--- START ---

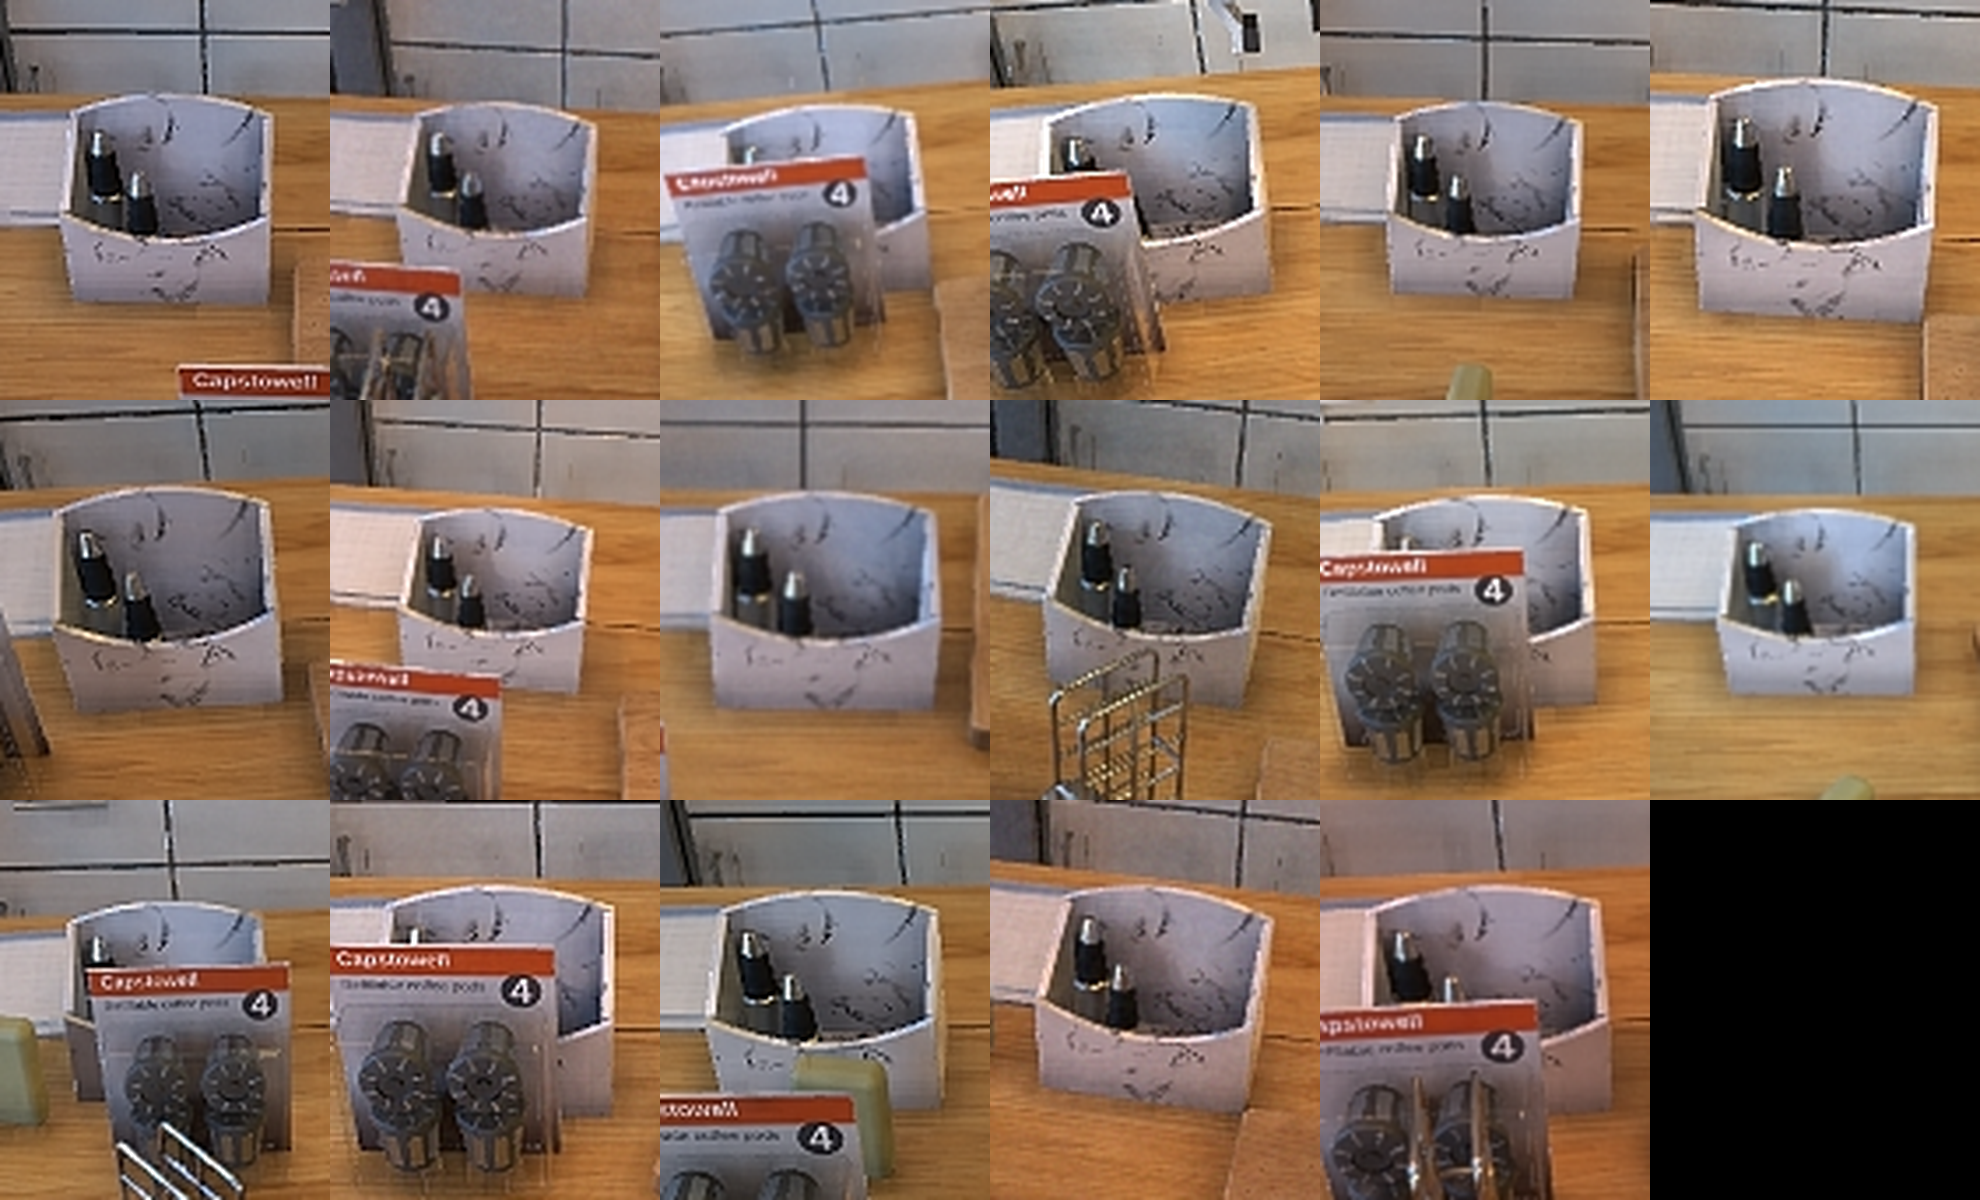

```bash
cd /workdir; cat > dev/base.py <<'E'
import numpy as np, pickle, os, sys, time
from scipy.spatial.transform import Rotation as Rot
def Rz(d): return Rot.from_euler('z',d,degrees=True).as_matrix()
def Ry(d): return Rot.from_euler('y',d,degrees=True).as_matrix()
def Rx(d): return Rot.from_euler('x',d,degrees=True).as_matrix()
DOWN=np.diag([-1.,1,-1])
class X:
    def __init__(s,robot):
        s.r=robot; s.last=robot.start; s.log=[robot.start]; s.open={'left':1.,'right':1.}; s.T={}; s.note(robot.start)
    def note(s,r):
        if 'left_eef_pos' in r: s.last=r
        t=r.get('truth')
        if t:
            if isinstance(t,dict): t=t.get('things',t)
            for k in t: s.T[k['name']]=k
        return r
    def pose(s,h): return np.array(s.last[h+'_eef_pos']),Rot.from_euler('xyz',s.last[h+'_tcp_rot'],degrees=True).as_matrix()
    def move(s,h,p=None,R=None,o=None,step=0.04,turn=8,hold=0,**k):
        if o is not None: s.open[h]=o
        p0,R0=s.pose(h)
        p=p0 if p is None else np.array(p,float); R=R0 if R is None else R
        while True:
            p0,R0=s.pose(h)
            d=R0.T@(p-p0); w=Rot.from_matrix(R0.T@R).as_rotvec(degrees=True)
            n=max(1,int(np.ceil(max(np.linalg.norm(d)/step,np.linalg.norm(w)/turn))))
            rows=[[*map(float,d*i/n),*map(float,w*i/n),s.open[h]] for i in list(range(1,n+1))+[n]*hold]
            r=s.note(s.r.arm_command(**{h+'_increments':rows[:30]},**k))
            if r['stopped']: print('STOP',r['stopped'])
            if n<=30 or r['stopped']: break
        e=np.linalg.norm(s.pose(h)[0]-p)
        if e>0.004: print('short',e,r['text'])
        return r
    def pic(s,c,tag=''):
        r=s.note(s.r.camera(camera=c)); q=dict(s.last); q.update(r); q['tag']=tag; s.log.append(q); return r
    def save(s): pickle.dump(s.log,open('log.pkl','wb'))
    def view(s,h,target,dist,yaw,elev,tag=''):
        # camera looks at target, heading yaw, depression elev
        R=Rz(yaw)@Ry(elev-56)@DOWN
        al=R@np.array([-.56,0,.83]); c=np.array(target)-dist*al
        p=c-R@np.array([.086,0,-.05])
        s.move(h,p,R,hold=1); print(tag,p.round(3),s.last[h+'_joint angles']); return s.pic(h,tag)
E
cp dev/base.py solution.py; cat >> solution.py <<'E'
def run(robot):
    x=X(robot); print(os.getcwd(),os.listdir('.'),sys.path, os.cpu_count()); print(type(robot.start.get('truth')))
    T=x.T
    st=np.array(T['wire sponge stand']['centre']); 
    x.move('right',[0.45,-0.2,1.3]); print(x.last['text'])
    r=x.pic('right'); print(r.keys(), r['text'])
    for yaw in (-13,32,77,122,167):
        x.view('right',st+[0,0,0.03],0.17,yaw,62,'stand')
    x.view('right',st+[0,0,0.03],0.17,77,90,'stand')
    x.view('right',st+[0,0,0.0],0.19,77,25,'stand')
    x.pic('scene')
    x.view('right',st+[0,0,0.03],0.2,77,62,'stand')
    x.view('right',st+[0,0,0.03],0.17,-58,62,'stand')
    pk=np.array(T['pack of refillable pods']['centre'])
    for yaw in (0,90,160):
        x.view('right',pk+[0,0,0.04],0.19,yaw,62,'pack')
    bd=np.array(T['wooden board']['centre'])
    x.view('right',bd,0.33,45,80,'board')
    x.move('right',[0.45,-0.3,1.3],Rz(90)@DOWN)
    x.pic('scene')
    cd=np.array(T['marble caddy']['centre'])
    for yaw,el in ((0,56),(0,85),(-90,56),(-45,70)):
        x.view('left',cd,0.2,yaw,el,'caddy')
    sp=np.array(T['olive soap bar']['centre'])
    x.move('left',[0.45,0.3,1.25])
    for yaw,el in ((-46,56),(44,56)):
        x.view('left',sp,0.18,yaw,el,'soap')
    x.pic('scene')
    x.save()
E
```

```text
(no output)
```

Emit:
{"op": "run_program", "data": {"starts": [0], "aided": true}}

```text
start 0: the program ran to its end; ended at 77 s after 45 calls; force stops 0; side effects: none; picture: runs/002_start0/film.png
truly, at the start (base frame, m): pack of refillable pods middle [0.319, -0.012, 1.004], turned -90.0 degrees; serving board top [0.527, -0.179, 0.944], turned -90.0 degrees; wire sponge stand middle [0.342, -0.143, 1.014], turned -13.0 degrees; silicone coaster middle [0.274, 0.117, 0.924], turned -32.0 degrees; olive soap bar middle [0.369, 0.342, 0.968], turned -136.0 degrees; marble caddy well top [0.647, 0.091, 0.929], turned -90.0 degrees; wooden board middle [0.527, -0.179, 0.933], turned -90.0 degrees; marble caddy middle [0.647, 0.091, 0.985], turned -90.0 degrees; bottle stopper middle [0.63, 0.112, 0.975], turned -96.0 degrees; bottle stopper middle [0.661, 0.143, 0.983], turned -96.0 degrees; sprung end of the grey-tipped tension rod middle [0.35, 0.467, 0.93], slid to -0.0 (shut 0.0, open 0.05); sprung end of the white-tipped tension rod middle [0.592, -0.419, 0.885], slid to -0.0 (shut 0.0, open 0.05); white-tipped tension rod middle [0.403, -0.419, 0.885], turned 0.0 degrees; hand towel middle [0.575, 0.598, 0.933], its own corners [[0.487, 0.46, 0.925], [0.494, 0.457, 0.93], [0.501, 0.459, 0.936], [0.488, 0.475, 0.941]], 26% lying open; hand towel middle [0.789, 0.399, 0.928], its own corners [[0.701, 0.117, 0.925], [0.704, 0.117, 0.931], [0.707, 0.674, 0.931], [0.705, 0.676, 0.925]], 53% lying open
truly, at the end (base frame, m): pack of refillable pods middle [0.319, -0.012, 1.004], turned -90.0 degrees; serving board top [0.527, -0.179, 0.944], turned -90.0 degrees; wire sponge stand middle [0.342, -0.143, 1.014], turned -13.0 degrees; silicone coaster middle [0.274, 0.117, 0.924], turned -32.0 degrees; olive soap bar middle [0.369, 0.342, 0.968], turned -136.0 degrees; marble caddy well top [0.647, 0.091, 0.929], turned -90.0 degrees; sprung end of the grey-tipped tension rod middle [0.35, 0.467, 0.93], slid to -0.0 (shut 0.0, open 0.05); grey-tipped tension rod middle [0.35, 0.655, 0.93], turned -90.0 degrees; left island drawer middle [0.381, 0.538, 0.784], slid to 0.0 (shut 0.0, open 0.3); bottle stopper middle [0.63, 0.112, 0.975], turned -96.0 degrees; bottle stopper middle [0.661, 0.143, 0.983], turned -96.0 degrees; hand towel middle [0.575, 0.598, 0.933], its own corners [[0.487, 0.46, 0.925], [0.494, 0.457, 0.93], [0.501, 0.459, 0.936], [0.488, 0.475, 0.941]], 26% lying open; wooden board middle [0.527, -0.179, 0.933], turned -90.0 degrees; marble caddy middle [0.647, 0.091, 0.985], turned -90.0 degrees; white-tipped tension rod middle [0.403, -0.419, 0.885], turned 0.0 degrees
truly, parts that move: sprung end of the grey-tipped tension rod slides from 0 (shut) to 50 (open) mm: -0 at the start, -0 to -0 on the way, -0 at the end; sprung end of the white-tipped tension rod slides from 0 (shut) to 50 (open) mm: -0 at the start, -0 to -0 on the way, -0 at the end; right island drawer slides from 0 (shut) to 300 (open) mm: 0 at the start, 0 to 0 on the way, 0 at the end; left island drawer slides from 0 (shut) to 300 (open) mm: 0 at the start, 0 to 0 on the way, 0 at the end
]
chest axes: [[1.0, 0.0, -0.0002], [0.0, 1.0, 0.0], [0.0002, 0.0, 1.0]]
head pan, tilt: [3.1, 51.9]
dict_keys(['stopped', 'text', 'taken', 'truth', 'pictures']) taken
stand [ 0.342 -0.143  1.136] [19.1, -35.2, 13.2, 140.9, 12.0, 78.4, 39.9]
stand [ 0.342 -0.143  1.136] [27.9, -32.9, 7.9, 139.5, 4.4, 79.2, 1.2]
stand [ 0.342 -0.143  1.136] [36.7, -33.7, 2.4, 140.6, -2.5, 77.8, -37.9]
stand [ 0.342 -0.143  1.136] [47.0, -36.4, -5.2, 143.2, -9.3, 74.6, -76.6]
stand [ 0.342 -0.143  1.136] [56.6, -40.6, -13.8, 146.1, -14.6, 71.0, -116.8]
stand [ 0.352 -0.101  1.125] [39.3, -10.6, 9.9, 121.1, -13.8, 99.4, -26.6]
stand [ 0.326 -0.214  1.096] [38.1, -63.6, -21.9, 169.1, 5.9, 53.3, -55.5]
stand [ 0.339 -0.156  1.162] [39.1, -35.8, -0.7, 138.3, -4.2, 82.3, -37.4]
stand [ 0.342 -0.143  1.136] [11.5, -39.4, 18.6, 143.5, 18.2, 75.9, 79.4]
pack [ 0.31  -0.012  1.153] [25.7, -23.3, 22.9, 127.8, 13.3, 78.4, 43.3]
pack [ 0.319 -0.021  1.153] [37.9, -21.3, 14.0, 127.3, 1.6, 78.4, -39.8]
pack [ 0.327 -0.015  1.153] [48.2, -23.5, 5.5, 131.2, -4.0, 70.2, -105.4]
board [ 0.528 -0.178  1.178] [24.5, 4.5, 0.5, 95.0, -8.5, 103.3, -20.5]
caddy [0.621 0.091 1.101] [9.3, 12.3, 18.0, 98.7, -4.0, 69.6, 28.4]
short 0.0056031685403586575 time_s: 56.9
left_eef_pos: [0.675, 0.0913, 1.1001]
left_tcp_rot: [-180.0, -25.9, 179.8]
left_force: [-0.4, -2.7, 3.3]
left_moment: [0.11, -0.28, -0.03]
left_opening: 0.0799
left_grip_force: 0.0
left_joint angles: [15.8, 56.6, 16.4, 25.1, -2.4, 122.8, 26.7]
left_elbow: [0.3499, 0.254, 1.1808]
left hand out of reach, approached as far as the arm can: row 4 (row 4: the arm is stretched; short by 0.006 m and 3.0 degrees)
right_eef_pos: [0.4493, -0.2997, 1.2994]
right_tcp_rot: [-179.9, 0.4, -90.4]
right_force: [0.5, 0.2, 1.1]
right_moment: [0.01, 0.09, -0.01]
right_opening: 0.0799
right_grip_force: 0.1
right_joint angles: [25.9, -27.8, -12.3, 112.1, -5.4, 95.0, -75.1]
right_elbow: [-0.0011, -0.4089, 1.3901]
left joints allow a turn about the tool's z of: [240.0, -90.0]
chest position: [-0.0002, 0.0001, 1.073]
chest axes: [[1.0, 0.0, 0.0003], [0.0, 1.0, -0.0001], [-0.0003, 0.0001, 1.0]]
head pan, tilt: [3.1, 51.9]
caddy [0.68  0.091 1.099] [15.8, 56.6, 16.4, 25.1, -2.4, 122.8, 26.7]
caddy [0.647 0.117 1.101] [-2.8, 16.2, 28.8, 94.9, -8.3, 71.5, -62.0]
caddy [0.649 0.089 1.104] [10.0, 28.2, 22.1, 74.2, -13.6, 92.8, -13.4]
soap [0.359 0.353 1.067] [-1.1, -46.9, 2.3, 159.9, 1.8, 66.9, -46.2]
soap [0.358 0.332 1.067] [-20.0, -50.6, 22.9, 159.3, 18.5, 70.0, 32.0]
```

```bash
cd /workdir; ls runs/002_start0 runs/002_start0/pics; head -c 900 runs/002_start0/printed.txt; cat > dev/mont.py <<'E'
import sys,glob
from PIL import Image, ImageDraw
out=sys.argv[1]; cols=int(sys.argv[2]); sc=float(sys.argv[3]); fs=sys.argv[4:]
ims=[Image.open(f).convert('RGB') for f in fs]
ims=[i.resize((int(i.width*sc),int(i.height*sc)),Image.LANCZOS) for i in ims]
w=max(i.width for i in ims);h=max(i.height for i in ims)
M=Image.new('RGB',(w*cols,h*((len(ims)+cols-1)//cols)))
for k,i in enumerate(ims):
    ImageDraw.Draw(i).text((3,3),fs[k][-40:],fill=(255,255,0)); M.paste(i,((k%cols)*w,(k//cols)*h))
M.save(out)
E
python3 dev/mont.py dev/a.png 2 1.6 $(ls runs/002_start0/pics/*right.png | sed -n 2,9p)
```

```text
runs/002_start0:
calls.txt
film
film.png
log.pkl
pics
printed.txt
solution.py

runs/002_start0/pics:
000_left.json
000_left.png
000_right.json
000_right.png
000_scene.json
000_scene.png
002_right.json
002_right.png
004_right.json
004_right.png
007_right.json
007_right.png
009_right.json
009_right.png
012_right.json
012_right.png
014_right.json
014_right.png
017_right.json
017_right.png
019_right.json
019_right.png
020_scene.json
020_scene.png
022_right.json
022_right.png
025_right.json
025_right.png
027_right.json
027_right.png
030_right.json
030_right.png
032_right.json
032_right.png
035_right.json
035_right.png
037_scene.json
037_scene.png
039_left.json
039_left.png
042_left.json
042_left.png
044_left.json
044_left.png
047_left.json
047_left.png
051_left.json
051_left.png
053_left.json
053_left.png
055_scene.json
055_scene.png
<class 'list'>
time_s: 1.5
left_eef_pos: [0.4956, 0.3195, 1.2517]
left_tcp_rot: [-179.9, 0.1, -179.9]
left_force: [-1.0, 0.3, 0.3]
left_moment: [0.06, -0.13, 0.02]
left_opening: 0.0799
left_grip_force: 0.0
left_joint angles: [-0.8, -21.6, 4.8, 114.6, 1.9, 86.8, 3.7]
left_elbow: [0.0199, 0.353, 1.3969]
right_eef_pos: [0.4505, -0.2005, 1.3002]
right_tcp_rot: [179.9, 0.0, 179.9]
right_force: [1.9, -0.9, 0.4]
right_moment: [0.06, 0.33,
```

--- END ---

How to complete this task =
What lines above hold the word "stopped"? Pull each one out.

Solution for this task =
            if r['stopped']: print('STOP',r['stopped'])
            if n<=30 or r['stopped']: break
dict_keys(['stopped', 'text', 'taken', 'truth', 'pictures']) taken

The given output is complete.